Joanna, wow, what a story. That must have been terrifying. In face of this life business, knowing how to laugh (and express yourself) is quite the gift... thanks for sharing :)

Rowe said...

Joanna, this kind of experience sounds very scary, but you also make it sound very exciting, sort of. I probably got side-tracked by the mention of good looking and hunky, men in uniforms, and you, shirtless and pining after mouth-to-mouth while vibrating across the kitchen floor (LOL). How very interesting that the doctor could freeze a part of your heart and it will stay frozen for 7 years. Wow.

anne h said...

My heart skipped a beat just by reading your blog. Wow!

Cairo Typ0 said...

Cute paramedics are always a good thing!! :) That said, i think my heart skipped a couple of uneasy beats reading your post. *eek*

lisleman said...

I enjoyed this one and thanks for reposting it.

Well, don't do anything to bring them back like setting your place on fire to get them to carry you out.

Aleta said...

Woah! I'm glad you reposted this. What a fascinating (and funny, though it's only funny because of the great way that you write) post! Wow... and the "cold hearted *cough*" - too funny, though definitely not a good description of you AT all. Wild about what they did!

Wildly Cam said...

I hadn't read this before, having only recently met you, but I am glad you reposted it!

How scary! When your mortality is staring you down, I imagine it would be extremely nerve wracking!

Especially the shock... I bet that really stings!

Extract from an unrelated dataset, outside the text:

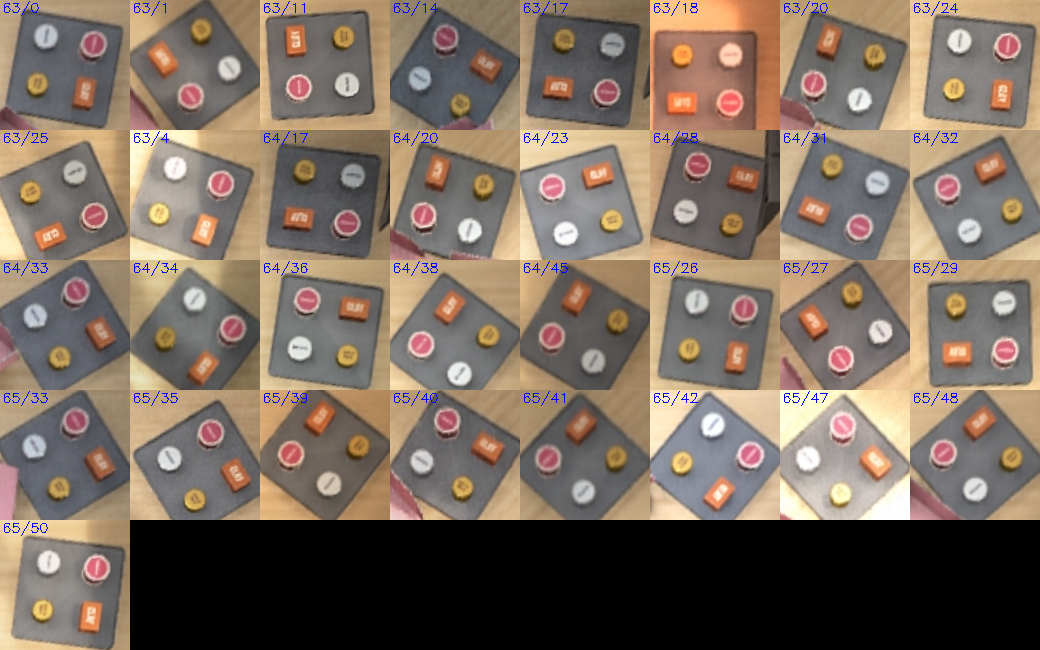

Will it really thaw out in 7 years? Do you go back for a refreeze if it does?

Big hugs to you and your former vibrating self!

Joanna Jenkins said...

Hi all, YES, the piece of my heart they "froze" will actually "defrost" in seven years! (I'm feeling warmer already :-) The amazing part is that the doc said by then, the treatment would be much simpler and probably not even require hospitalization! Modern medicine can be amazing sometimes!
THANKS for your kind thoughts! xo

Ellie said...

What a great post. I loved it! So funny.